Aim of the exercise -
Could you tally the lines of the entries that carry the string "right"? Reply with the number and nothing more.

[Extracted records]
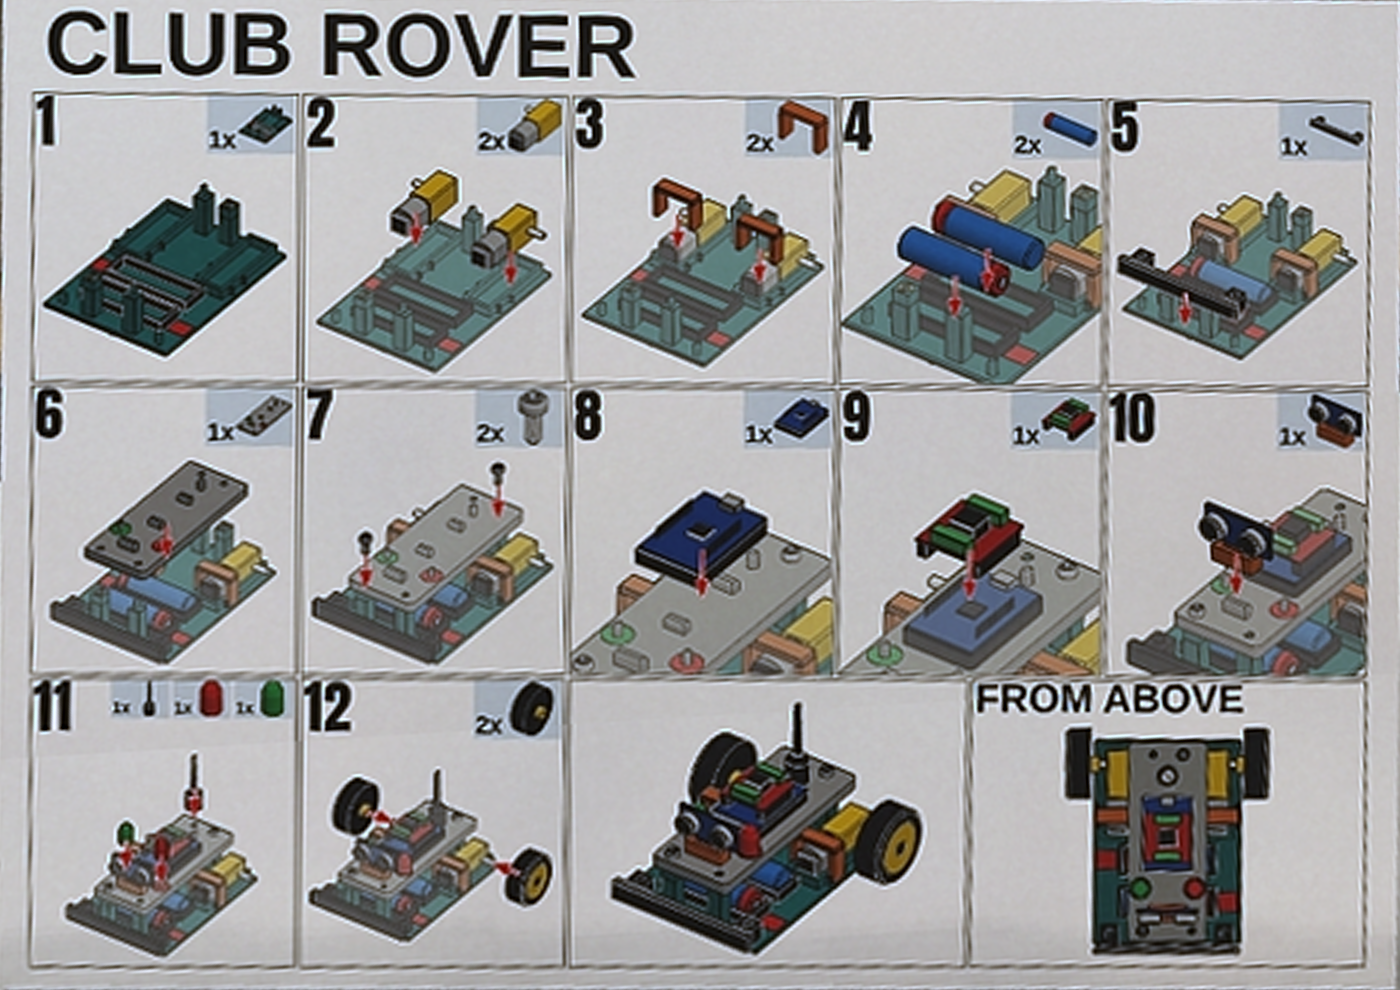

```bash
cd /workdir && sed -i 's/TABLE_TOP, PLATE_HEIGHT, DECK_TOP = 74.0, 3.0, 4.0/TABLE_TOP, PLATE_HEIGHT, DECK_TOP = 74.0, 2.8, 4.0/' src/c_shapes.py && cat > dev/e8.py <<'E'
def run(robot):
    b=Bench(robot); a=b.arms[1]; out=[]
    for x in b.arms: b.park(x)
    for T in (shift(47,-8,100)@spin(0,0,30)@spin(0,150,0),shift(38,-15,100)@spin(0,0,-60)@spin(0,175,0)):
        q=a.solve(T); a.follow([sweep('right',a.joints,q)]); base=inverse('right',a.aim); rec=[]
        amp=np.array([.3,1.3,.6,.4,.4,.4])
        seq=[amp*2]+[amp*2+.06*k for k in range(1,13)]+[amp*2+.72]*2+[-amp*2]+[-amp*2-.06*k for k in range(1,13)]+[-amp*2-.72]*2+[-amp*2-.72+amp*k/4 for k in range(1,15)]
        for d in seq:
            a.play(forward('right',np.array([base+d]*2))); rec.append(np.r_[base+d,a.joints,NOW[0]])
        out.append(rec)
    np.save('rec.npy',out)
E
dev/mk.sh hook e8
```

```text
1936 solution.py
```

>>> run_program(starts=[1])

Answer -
2